Can a computer pass the “teacher Turing test”?


Have you ever spent any time with Eliza? You can reach her at this link. Eliza was one of the earliest attempts at artificial intelligence and natural language processing: building a computer program that can use language and interact in a conversation, more or less like a human. (The ultimate test of artificial intelligence, as posed by Alan Turing, is the creation of a computer that can carry on a conversation so well that its human interlocutor can’t tell the difference).

The program was written in the 1960s at MIT and embedded with a script following humanistic Rogerian psychotherapy. While Eliza is simply parsing your inputs and coming back with canned responses, (“I feel lonely.” “Why do you say that you feel lonely?”) interacting with it can often feel startlingly authentic, even therapeutic. New versions of Eliza are in use today for customer service.

Today AI is progressing, most visibly in voice recognition and assistance software like the Siri app for the iPhone. Siri was built to answer questions. Some of the scientists behind Siri are currently working for an educational gaming company, Kuato Studios, on a sort of universal tutoring platform: a computer teacher.

To do this they’ve enlisted the services of a real teacher, David Miller, a Scotsman who was Teacher of the Year in the UK in 2008. Miller has a background in music and English and was known in the classroom for orchestrating elaborate multimedia experiences to bring a poem or work of literature to life.

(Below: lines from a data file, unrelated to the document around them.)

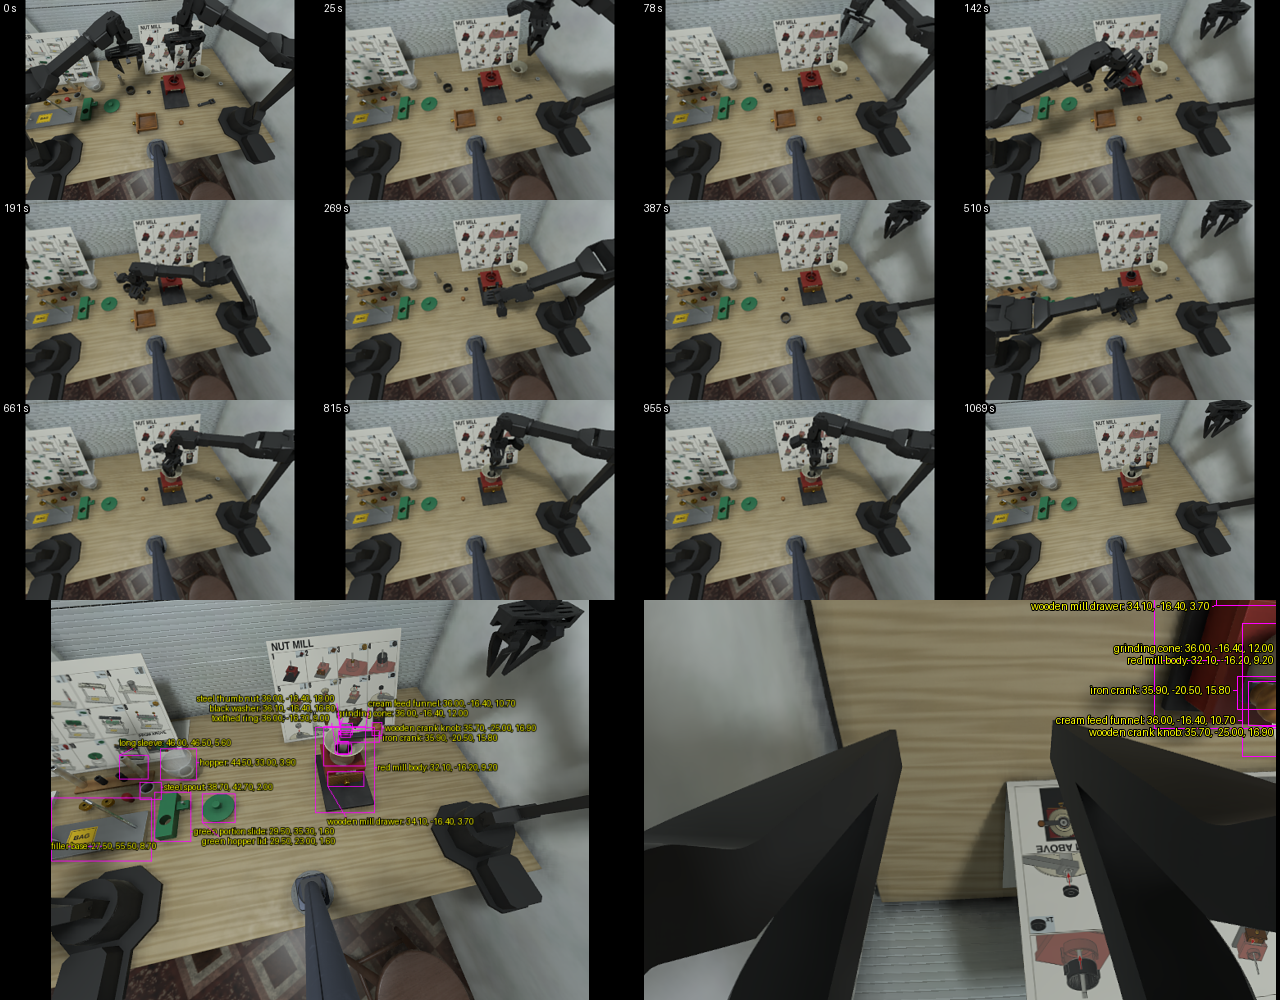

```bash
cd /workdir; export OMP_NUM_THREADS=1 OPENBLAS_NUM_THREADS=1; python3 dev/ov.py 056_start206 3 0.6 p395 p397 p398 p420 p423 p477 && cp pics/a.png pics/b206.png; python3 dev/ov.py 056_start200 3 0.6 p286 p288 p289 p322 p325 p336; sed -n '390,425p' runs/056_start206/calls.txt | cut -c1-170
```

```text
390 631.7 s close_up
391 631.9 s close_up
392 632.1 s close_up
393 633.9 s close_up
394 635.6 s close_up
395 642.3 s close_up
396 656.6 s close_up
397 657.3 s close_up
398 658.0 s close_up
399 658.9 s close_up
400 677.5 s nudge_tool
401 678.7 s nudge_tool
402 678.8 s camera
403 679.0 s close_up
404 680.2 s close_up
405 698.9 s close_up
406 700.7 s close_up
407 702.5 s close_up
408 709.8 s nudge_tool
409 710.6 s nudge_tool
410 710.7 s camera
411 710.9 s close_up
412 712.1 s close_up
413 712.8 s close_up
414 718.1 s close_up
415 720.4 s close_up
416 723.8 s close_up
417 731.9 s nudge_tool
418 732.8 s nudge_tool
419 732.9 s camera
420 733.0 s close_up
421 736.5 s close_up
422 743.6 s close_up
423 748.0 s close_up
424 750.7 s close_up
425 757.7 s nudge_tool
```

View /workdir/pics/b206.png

“For me real learning is a mano a mano, eye to eye event,” he says. “But we’re working really hard, myself and my learning team, with the AI people, in order to create an intelligence that in some ways is mimicking a teacher: offering encouragement, intelligent responses, feedback, even a bit of humor.”

To carry on a conversation that elicits learning is really at the fringes of what technology can do, so many of the interactions have to be couched very carefully. Let’s say the lesson is biology.

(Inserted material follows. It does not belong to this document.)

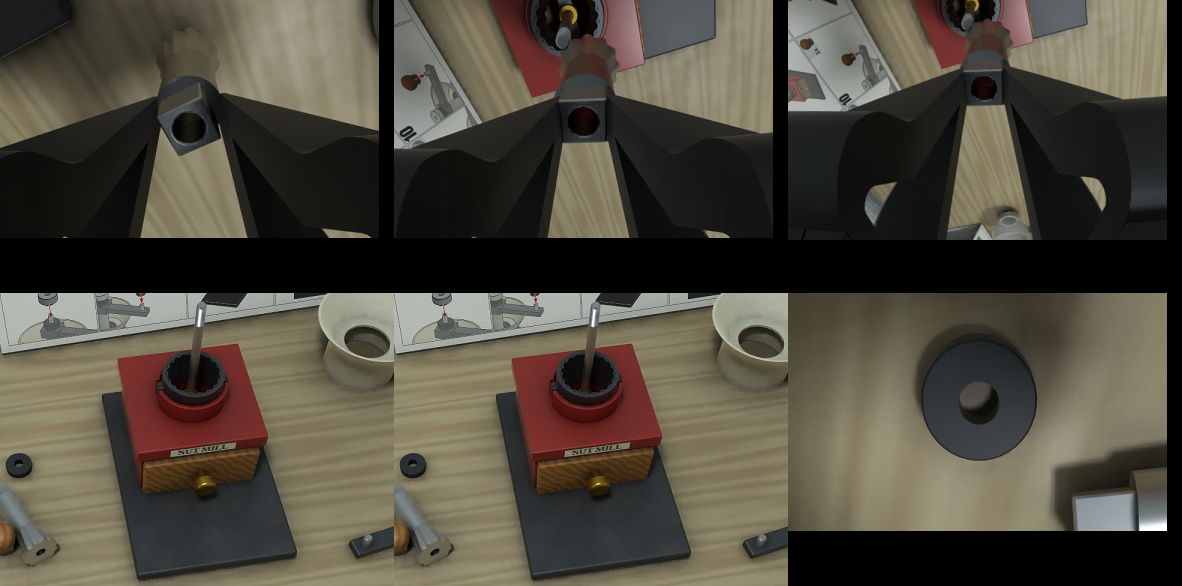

“You can’t just freely ask a child to say what a cell is,” says Miller. “You’re hit with all manner of problems with the way she might phrase the answer. Would she just be giving keywords? And can she properly put it all together? So that the interactions have to be very granular.” For example, the program could show them a picture of the cell, and ask them to talk about each part in turn, its name and its function. “It’s about taking apart the watch of the mind and putting it back together step by step.”

Besides evaluating simple right or wrong answers, the tutoring platform can monitor things like response time and speed of keystrokes, to check the child’s attention and engagement, and offer immediate feedback, encouragement, or even a flash of cheek. As Miller phrases it in his own culturally specific way, “You might tell them ‘Brilliant! Spot on!’” Or if they took three or four ‘nudges’ or hints to get the answer, “You didn’t really cover yourself in glory there.” 

The first iteration of the platform will be out later this year, an immersive, game-like environment set on a spaceship, where the player interacts with an “onboard” computer who helps them learn about the simulated world around them. Eventually, says Miller, the vision is a platform able to be loaded with any ontology–any large body of knowledge, from 19th century French literature to medical anatomy to architecture–and “teach” that knowledge–or at least, create scenarios where the children can learn it.

Miller, who even in a short conversation comes alive with empathy and passion for the arts, is the first person to admit he’s an odd one to find himself embracing the latest technology to create a computer version of himself. “There’s nothing I love beter than standing in front of 30 kids and holding them in the palm of my hand with the power of communication, and the twinkle in the eye,” he says. “It’s such an extraordinary chemistry, the whole business of teacher to student–making them feel they’ll do better if they try harder.” But, he says, there’s an untapped opportunity to transform the technology that we and our children use all the time into a portal to the love of learning–a tool that students could really have a relationship with. A lot of the magic, of course, is found in the student’s imagination.

“We’re asking a child to trust a machine. We trust technology to answer questions like where should I eat tonight? But to entrust our children to a machine it has to really delicately be achieved and developed. I’m a very passionate, human oriented person, but I think it’s quite fun, and I find myself in a place where I want to use machines to develop another level of humanity to help children learn.”